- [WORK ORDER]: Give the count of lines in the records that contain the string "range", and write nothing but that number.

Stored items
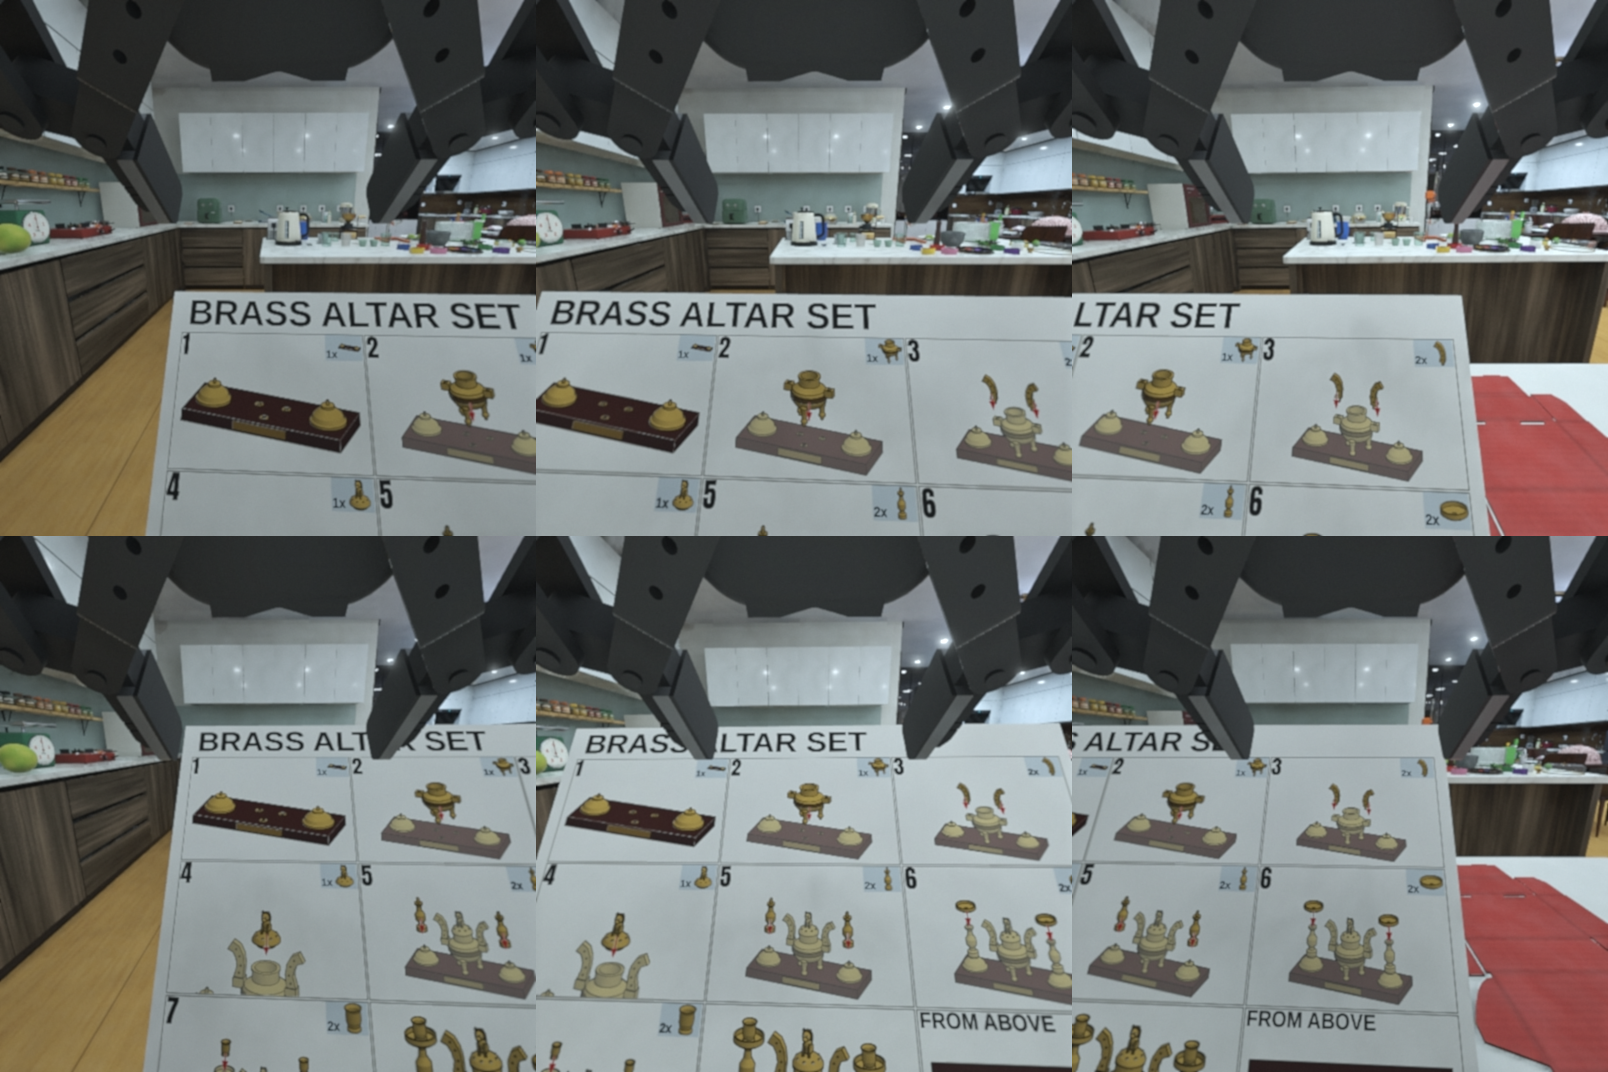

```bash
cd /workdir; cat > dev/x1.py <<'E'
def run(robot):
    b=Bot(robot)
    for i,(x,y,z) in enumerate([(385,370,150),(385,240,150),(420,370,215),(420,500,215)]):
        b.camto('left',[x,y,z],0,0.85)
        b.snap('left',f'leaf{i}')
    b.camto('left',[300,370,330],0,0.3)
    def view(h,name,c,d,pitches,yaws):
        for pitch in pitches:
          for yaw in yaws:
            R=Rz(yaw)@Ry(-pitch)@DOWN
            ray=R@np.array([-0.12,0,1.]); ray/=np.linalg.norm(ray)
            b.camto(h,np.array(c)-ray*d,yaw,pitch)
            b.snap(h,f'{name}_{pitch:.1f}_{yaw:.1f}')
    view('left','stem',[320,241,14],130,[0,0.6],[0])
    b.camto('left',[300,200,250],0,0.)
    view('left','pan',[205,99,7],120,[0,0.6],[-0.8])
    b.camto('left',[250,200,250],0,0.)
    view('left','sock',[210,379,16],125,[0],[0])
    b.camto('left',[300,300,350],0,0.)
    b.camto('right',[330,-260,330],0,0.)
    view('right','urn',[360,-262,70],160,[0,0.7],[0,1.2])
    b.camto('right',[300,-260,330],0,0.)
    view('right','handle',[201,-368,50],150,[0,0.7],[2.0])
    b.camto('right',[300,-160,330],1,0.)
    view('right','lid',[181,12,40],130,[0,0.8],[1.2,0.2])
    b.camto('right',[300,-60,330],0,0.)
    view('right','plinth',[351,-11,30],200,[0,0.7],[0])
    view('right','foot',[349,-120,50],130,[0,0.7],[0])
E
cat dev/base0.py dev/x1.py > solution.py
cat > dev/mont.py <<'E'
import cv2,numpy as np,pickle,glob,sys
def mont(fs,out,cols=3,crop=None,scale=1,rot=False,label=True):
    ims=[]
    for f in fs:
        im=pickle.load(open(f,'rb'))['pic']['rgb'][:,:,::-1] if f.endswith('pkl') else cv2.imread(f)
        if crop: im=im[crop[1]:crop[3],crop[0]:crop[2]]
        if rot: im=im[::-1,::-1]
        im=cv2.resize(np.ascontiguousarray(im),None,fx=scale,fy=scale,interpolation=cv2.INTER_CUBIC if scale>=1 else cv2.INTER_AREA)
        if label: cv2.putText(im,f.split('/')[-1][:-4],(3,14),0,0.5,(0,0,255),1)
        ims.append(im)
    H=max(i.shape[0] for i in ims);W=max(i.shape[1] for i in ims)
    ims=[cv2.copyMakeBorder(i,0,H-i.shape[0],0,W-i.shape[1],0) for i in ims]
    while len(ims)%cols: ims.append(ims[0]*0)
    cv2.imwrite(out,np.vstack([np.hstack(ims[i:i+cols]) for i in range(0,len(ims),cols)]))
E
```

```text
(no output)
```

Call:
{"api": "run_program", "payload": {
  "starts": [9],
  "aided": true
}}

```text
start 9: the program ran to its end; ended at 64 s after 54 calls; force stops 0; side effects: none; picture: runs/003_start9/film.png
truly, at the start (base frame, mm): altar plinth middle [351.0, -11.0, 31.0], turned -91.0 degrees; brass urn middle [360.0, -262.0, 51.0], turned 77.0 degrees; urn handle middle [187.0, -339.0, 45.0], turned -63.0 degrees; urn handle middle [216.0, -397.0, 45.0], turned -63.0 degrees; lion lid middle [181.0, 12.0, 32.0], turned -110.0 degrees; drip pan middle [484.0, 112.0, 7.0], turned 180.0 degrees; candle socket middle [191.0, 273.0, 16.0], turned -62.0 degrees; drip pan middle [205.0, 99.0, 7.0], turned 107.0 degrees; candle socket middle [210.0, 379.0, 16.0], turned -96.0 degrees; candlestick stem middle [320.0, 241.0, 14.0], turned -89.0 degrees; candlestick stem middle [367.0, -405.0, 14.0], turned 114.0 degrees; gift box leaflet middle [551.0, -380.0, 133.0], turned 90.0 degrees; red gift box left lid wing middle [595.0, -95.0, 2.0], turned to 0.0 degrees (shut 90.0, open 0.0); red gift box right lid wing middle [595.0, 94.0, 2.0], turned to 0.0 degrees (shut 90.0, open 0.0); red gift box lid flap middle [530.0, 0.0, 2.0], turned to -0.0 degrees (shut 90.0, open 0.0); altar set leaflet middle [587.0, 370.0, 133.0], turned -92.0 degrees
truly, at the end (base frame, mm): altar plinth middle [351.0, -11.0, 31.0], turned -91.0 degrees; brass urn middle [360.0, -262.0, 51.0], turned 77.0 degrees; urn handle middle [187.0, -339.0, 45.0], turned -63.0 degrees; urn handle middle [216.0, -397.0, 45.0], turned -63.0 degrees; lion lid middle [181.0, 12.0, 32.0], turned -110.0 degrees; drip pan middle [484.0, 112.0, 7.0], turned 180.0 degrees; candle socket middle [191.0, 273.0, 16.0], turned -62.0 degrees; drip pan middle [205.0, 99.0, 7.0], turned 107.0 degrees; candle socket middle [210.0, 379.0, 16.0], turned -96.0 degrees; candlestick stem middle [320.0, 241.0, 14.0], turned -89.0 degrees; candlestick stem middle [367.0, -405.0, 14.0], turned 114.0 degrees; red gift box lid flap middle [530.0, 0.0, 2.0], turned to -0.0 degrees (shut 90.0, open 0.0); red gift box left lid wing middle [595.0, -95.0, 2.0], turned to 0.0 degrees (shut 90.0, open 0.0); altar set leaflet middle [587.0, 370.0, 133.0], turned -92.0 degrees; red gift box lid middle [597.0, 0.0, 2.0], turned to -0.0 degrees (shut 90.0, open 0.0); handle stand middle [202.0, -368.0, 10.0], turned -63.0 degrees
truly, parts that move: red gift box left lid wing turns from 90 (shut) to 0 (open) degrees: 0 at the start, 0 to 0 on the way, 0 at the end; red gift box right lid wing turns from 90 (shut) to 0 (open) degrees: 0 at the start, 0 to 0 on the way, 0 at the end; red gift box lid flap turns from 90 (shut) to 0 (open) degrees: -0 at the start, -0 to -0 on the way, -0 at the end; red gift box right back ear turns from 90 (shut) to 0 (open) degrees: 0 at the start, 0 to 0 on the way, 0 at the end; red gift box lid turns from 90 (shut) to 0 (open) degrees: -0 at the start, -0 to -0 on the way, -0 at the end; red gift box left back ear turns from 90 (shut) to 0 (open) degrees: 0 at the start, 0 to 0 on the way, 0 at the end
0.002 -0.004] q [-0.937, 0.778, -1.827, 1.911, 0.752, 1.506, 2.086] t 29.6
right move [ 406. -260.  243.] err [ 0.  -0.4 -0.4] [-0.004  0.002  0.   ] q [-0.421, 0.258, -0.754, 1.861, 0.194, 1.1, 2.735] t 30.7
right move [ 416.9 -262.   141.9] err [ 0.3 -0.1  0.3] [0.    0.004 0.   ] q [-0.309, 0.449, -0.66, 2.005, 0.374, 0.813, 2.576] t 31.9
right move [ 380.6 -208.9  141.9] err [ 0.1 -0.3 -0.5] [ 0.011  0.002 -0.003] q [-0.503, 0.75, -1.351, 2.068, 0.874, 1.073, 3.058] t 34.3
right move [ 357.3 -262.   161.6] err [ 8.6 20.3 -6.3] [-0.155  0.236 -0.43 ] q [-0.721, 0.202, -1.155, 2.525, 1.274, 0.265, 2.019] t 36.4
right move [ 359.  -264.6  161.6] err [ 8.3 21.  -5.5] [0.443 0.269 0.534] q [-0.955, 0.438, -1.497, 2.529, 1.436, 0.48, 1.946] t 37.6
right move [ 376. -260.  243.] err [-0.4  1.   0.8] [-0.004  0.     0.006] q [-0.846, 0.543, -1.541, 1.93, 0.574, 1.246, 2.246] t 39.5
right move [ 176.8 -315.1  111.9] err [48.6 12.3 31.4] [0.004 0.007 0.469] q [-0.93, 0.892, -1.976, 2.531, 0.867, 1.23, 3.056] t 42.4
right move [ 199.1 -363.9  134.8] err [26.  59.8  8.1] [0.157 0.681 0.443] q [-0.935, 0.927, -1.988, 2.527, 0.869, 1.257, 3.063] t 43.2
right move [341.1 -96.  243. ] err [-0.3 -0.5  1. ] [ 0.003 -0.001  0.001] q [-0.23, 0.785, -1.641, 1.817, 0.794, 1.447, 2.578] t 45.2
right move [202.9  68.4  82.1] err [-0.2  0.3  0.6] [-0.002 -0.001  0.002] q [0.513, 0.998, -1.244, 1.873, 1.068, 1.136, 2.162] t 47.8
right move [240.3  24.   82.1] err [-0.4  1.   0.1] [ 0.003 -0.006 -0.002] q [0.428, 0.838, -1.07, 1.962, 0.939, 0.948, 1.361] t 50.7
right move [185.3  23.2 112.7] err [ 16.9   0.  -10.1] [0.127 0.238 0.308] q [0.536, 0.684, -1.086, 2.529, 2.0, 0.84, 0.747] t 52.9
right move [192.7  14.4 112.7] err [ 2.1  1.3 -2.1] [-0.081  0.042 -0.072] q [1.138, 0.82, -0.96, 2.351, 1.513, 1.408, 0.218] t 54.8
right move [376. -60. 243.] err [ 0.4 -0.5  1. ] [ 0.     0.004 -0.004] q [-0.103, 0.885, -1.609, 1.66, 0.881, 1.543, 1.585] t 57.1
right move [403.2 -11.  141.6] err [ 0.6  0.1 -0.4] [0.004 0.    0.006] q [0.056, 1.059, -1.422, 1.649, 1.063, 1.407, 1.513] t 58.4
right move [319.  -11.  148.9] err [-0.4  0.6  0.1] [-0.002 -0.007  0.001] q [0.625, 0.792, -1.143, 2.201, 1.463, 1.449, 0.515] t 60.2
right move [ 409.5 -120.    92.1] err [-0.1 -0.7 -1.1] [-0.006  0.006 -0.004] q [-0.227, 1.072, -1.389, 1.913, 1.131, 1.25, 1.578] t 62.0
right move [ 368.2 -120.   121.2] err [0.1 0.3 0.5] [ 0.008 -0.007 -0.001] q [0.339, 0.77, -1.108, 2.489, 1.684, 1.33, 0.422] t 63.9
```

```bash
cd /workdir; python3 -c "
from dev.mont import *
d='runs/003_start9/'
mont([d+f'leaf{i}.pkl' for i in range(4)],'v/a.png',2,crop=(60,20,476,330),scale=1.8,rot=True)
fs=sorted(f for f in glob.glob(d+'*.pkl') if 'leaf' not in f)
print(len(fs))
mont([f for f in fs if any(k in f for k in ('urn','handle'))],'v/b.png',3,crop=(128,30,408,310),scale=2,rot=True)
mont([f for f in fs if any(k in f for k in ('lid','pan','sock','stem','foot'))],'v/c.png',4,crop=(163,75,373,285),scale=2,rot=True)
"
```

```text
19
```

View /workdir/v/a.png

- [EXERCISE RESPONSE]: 2